The Primera División de México Apertura 2008 Liguilla (Spanish for "little league") will have the teams play two games against each other on a home-and-away basis. The winner of each match up will be determined by aggregate score. the higher seeded team will advance if the aggregate is a tie. The exception for tie-breaking procedure is the finals, where the higher seeded team rule will not be used. If the teams remained tied after 90 minutes of play during the 2nd leg of the finals, extra time will be used, followed by a penalty shootout if necessary. The teams will be seeded 1 to 8 (depending on their position at the end of the regular season).

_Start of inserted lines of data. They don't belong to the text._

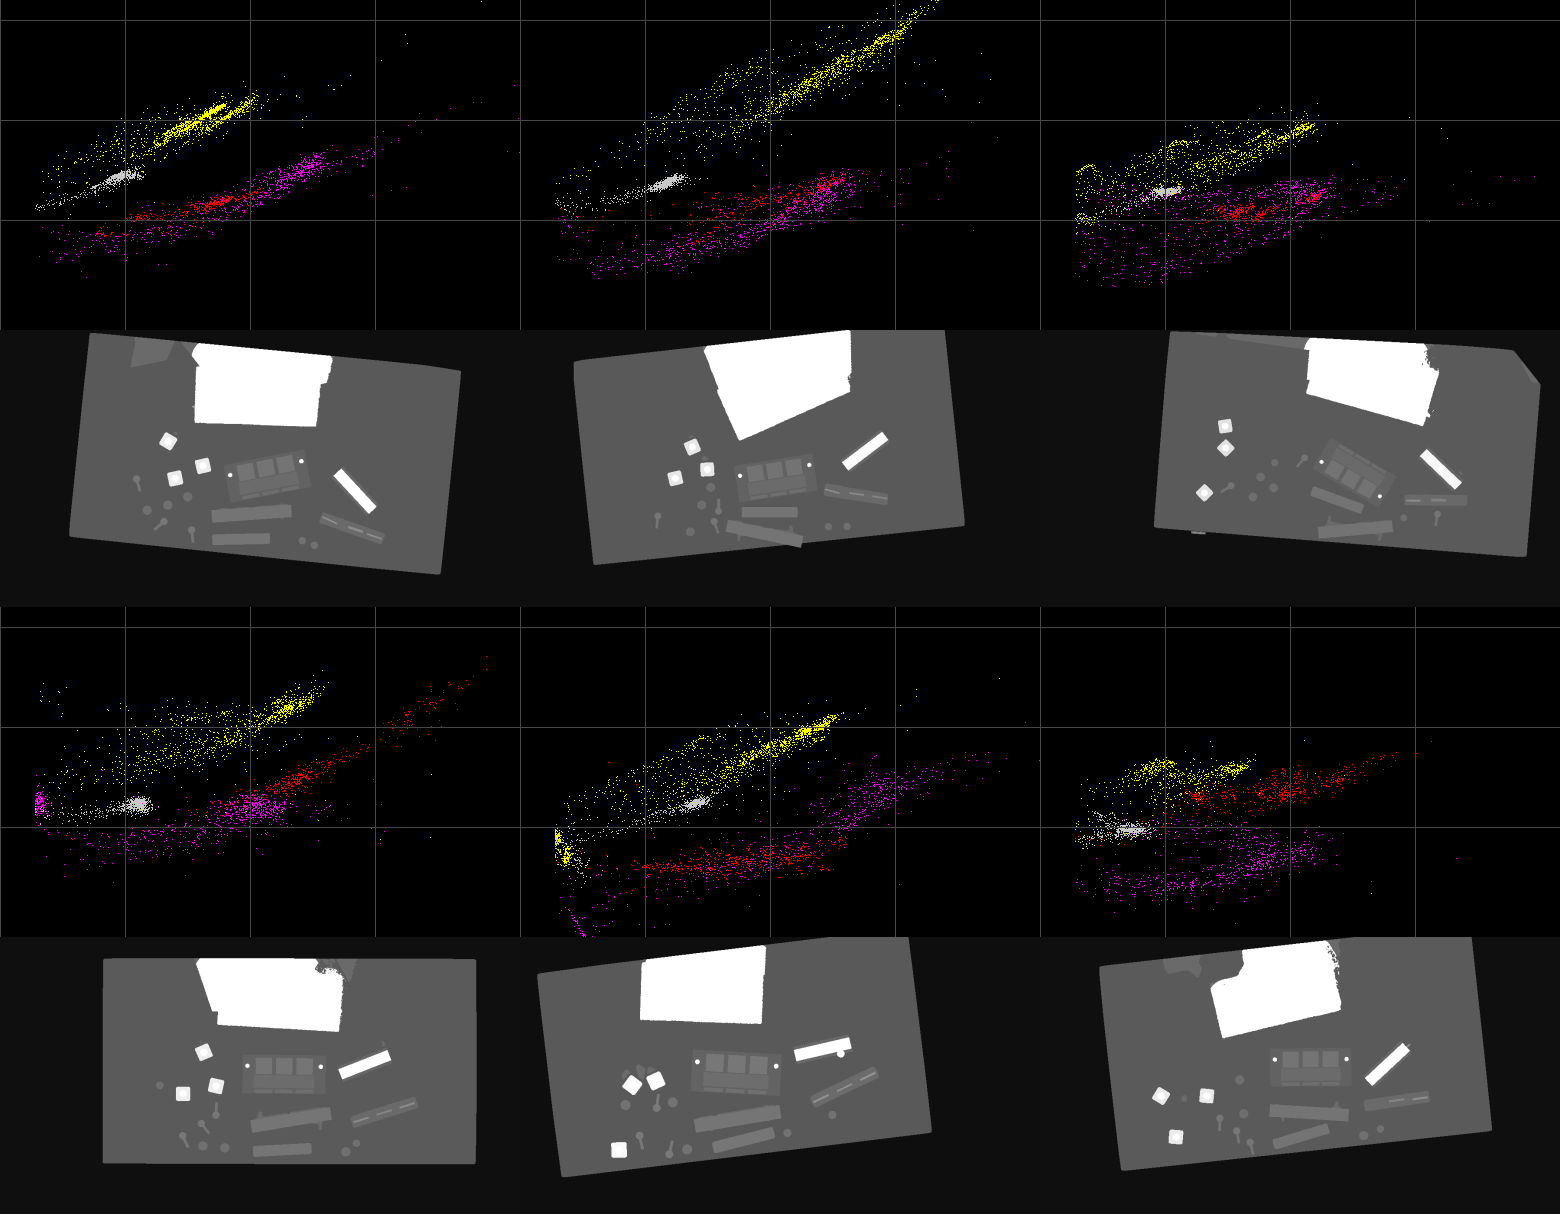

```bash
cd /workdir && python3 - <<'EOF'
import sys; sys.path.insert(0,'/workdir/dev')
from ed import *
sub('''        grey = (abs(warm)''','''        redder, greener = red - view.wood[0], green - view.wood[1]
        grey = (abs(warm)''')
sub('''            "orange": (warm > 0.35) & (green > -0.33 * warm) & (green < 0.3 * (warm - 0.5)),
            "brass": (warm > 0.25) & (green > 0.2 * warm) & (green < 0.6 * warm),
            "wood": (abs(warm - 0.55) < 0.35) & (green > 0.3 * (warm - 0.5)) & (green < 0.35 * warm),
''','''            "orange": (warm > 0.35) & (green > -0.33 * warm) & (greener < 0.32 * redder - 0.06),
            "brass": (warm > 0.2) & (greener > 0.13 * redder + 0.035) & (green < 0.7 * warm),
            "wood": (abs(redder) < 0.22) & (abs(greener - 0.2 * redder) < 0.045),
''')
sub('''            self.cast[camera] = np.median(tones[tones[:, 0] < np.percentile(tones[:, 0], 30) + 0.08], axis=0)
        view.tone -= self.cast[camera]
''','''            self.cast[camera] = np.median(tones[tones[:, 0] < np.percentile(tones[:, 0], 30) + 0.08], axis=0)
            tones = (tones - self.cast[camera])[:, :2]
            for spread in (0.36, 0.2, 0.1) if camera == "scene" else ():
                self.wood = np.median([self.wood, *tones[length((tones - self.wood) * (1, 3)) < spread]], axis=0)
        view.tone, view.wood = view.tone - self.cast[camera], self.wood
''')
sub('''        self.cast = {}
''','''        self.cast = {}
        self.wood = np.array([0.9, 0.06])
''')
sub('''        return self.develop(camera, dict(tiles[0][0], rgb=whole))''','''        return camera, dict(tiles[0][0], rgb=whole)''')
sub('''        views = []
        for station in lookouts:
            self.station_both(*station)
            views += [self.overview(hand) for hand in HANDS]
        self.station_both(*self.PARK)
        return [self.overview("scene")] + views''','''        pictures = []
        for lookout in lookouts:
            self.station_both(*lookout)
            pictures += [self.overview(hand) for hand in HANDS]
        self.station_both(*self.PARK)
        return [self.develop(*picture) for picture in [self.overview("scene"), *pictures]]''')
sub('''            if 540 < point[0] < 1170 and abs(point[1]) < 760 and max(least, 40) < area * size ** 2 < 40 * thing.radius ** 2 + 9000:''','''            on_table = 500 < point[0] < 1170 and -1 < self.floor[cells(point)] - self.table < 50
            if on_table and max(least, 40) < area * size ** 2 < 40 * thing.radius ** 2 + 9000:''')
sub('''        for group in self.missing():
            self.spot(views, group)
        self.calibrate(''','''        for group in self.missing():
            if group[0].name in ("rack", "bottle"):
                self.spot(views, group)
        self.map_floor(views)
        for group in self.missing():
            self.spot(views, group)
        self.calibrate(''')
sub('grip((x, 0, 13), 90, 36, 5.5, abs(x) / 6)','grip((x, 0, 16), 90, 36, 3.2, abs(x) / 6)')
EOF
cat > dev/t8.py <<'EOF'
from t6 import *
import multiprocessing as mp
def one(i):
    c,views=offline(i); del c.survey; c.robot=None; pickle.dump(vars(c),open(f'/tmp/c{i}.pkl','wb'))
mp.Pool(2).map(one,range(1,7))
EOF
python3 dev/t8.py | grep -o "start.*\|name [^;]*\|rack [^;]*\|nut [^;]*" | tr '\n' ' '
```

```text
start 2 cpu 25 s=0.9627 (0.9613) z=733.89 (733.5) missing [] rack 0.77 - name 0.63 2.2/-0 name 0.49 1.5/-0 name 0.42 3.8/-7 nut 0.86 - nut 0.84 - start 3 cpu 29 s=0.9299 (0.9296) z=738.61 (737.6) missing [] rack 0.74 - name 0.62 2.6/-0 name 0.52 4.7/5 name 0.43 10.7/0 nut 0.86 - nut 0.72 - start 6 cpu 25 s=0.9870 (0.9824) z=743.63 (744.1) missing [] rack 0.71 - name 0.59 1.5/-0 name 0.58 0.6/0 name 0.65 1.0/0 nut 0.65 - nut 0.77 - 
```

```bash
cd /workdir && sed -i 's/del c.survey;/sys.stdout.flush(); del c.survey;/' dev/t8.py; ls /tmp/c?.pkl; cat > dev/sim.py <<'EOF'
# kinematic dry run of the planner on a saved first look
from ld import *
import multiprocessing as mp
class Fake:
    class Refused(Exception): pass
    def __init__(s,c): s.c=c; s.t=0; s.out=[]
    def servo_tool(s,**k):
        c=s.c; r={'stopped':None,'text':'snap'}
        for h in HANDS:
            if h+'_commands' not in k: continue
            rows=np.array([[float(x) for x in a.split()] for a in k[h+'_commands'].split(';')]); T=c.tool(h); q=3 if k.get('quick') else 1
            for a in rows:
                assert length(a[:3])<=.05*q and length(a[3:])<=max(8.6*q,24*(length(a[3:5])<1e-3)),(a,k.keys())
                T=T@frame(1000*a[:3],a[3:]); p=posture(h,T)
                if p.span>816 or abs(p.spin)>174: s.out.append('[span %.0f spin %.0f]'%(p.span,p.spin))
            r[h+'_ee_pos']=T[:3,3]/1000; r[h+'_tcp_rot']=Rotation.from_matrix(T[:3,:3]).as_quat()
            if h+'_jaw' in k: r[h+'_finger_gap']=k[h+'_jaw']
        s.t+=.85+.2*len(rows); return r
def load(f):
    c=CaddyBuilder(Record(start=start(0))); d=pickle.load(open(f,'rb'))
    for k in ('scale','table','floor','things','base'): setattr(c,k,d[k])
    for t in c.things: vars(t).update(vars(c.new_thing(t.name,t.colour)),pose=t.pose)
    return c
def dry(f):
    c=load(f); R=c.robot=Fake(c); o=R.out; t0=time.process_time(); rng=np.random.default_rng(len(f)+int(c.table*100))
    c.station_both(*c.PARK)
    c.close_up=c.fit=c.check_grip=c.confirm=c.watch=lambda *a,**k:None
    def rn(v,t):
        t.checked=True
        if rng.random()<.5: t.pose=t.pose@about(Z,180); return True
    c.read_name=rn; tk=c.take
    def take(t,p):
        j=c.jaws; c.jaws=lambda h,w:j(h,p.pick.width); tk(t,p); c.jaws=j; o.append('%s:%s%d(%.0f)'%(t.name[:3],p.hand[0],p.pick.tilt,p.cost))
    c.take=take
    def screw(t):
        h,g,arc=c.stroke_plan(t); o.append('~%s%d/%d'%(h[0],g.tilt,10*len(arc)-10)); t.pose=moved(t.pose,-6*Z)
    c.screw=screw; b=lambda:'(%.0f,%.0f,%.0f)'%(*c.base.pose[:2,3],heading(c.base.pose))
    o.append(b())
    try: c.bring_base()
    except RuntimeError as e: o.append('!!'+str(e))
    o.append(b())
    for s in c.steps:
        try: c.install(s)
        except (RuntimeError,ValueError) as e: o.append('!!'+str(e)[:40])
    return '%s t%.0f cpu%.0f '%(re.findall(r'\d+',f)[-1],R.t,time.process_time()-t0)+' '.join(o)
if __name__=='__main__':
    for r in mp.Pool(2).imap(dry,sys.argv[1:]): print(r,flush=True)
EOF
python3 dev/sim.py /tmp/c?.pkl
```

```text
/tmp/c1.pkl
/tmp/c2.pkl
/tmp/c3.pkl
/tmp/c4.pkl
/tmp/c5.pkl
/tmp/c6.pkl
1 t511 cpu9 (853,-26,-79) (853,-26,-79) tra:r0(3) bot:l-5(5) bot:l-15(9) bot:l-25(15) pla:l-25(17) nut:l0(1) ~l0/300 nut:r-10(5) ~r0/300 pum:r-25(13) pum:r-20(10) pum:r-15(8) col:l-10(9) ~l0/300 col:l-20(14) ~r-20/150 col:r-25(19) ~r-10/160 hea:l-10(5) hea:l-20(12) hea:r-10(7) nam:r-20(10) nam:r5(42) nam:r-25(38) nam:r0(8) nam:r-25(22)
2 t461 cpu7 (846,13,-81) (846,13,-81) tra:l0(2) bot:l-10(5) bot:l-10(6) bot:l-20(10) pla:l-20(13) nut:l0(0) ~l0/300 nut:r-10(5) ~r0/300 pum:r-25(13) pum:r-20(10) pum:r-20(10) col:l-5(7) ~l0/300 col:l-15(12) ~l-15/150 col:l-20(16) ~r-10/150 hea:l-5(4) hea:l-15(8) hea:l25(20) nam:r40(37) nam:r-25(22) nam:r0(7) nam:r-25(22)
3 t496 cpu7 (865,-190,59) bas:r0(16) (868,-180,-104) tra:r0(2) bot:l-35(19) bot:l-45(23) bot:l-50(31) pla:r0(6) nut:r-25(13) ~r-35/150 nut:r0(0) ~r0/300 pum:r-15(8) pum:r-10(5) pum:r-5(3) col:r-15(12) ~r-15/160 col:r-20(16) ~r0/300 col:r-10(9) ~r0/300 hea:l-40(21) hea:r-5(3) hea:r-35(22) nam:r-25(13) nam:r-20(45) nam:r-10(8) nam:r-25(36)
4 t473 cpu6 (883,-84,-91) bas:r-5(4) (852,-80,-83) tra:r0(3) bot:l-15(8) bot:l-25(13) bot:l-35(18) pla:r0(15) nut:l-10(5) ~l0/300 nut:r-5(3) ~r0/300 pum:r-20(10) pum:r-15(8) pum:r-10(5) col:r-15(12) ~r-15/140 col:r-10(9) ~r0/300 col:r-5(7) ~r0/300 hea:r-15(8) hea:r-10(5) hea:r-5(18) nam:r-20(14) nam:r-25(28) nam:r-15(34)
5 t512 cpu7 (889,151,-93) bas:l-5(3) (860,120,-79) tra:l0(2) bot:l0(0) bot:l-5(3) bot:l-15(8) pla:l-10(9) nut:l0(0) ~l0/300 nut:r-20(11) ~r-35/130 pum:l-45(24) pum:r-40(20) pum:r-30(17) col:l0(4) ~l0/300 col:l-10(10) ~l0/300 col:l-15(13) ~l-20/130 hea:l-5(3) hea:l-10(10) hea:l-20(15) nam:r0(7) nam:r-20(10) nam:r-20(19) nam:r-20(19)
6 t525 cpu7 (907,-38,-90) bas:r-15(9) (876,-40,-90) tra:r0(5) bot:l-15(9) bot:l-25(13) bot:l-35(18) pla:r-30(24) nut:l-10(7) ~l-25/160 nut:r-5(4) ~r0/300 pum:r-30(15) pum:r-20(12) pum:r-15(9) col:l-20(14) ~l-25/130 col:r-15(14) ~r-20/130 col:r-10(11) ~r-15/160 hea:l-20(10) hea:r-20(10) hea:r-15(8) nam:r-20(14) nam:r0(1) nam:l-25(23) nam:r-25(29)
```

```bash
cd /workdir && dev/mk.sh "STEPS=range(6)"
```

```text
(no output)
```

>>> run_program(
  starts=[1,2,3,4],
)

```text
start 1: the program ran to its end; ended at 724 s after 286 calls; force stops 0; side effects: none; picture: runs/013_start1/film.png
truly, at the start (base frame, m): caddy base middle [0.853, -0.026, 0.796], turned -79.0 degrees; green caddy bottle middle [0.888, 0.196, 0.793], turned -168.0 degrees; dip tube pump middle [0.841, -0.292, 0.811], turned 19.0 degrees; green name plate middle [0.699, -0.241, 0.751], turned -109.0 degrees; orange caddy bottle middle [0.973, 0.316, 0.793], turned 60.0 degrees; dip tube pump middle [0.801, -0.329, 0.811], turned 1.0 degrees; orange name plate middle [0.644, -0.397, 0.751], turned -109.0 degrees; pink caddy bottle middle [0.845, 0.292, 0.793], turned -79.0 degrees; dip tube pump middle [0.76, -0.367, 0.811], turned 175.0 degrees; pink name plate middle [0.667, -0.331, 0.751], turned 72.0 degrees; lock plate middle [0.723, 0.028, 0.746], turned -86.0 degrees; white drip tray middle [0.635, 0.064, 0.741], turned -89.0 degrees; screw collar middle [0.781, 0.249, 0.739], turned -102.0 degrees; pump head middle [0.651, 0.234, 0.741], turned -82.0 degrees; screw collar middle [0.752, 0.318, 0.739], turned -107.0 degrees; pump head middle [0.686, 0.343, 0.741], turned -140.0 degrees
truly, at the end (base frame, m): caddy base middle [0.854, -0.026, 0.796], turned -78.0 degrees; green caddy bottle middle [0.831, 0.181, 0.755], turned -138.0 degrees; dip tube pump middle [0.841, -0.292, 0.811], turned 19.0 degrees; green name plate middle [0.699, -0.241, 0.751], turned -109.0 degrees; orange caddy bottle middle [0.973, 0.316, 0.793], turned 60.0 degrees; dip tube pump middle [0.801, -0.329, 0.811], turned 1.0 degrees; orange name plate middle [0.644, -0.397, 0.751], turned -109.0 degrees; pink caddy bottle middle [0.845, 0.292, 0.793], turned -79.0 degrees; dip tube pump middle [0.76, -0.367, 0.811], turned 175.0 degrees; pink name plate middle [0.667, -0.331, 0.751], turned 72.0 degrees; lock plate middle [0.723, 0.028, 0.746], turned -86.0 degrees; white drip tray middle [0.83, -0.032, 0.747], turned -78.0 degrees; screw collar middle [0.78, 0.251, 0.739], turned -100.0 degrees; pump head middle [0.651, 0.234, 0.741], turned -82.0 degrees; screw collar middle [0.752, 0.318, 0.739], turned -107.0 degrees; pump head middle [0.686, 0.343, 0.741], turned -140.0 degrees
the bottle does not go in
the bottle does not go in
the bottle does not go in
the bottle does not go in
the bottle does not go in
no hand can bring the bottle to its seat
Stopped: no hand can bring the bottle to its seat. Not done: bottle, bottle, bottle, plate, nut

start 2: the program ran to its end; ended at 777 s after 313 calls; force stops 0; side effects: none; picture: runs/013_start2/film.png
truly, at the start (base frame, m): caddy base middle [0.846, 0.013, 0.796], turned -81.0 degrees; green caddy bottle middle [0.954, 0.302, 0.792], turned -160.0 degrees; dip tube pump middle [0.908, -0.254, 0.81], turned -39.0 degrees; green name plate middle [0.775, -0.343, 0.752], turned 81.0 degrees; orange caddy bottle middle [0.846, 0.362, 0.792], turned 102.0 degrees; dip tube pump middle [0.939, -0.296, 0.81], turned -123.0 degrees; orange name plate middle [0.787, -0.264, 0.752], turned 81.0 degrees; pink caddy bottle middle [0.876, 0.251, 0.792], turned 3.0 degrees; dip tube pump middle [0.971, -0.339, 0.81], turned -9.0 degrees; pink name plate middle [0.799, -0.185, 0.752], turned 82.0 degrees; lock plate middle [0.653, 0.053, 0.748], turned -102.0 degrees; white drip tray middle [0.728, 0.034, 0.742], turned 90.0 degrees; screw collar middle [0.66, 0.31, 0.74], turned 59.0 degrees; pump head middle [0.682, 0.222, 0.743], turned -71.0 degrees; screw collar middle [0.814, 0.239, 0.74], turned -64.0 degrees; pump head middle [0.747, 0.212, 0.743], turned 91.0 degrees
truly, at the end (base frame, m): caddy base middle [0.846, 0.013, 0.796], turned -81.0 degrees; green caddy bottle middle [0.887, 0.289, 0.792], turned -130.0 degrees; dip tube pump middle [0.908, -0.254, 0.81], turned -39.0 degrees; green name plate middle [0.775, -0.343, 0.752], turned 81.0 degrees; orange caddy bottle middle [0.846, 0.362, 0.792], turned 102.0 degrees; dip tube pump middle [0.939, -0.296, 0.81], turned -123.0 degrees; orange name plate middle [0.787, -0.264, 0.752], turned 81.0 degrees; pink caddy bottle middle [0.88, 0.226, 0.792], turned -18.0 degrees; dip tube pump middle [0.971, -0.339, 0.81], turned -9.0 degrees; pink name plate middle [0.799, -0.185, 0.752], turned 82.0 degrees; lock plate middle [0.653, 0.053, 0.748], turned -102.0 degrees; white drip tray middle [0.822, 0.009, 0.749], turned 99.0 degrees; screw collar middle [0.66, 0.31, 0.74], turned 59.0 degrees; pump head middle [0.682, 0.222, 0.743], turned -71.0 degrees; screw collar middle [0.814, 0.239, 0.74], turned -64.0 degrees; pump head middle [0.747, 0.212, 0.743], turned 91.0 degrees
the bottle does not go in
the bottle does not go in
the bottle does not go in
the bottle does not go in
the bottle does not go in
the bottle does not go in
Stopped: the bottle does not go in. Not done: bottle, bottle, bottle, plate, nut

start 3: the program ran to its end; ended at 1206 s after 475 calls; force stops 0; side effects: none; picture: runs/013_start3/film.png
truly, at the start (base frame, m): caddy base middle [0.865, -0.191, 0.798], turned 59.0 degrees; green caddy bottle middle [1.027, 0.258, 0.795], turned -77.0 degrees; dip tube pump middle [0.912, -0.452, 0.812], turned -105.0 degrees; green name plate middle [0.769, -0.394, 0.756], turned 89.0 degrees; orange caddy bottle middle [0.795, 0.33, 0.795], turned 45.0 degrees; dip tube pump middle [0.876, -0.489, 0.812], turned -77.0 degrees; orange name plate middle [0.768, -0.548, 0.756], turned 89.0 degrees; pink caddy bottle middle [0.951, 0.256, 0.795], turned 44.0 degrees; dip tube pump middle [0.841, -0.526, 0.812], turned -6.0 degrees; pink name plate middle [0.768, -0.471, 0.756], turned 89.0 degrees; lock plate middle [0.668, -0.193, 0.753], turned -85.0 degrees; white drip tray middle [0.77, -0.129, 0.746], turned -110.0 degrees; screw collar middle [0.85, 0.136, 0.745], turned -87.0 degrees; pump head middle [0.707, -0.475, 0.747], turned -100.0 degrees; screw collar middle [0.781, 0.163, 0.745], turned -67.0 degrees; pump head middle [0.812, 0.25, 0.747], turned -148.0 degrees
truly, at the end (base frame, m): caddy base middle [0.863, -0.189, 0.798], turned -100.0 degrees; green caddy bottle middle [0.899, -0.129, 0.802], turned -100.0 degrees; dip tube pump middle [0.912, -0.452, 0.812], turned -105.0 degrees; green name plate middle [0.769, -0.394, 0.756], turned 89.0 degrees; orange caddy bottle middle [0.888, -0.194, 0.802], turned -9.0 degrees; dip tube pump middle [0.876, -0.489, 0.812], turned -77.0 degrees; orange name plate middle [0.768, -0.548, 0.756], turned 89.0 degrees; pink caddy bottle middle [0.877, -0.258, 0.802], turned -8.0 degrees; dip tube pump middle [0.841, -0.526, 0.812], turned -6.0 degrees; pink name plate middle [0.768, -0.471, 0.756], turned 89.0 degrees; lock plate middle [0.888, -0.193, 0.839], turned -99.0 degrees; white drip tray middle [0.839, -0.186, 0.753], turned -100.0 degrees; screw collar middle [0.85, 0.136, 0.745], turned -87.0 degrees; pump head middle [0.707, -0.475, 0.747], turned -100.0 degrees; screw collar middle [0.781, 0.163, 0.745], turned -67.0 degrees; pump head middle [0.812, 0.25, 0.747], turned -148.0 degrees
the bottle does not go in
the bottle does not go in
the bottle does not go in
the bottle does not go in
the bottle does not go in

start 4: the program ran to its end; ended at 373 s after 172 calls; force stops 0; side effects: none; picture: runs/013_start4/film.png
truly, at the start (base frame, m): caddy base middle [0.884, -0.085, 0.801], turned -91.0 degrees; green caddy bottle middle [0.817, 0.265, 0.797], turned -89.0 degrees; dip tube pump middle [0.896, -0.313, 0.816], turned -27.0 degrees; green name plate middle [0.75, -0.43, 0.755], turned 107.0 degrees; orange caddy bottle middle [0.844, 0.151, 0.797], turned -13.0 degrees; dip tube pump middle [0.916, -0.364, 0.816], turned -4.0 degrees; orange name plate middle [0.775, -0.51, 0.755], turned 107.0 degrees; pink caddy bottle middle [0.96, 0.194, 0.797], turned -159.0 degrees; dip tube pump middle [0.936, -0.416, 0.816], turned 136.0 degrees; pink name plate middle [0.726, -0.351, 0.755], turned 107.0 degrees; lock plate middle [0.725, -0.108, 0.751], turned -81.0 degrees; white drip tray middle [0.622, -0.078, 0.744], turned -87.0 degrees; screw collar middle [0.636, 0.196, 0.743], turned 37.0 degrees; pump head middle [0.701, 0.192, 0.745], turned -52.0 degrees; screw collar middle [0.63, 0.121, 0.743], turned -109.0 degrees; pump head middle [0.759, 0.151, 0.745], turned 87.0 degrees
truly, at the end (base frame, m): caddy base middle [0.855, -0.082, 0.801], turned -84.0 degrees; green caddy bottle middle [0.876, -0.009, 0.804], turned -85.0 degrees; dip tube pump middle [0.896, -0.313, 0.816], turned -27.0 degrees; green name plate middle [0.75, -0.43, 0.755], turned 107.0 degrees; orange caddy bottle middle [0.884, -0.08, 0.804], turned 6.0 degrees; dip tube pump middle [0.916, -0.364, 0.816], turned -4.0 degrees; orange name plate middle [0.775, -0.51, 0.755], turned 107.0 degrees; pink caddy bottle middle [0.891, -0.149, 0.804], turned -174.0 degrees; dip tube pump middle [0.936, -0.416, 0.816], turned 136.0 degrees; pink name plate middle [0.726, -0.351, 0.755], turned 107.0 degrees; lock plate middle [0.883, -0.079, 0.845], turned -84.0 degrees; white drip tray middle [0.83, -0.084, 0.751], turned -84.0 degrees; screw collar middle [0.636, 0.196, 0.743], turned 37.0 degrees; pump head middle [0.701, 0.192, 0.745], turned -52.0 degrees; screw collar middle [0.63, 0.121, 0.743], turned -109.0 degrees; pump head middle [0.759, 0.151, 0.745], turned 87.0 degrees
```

Higher seeded teams play on their home field during the second leg.

Kickoffs are given in local time.

==Quarter-finals==
The quarterfinals are scheduled to be played on November 22, 23, 29, and November 30.

| Team 1 | Agg.Tooltip Aggregate score | Team 2 | 1st leg | 2nd leg |
|---|---|---|---|---|
| San Luis | 2–5 | Santos Laguna | 1–2 | 1–3 |
| UNAM | 1–3 | Cruz Azul | 1–3 | 0–0 |
| Atlante | 2–2 | UANL | 1–1 | 1–1 |
| Toluca | 2–0 | UAG | 2–0 | 0–0 |

===First leg===
22 November 2008
Cruz Azul 0 - 0 UNAM
----
22 November 2008
UANL 1 - 1 Atlante
  UANL: Sánchez 7'
  Atlante: Rey 73'
----
23 November 2008
UAG 0 - 0 Toluca
----
23 November 2008
Santos Laguna 3 - 1 San Luis
  Santos Laguna: Mascorro 16', Ludueña 33', Vuoso 78'
  San Luis: Piríz 44'

===Second leg===
29 November 2008
San Luis 1 - 2 Santos Laguna
  San Luis: Patiño 16'
  Santos Laguna: Blanco 82' (pen.), Ludueña 86'
Santos Laguna won 5–2 on aggregate.
----
29 November 2008
Atlante 1 - 1 UANL
  Atlante: Pereyra 45'
  UANL: Muñoz 73'
Atlante won 2–2 on aggregate.
----
30 November 2008
Toluca 2 - 0 UAG
  Toluca: Mancilla 59', Nava 84'
Toluca won 2–0 on aggregate
----
30 November 2008
UNAM 1 - 3 Cruz Azul
  UNAM: Palencia 4'
  Cruz Azul: Torrado 6', Sabah 58', Villaluz 67'
Cruz Azul won 3-1 on aggregate.

==Semi-finals==
The semifinals are scheduled to be played on December 3, 4, 6, and 7.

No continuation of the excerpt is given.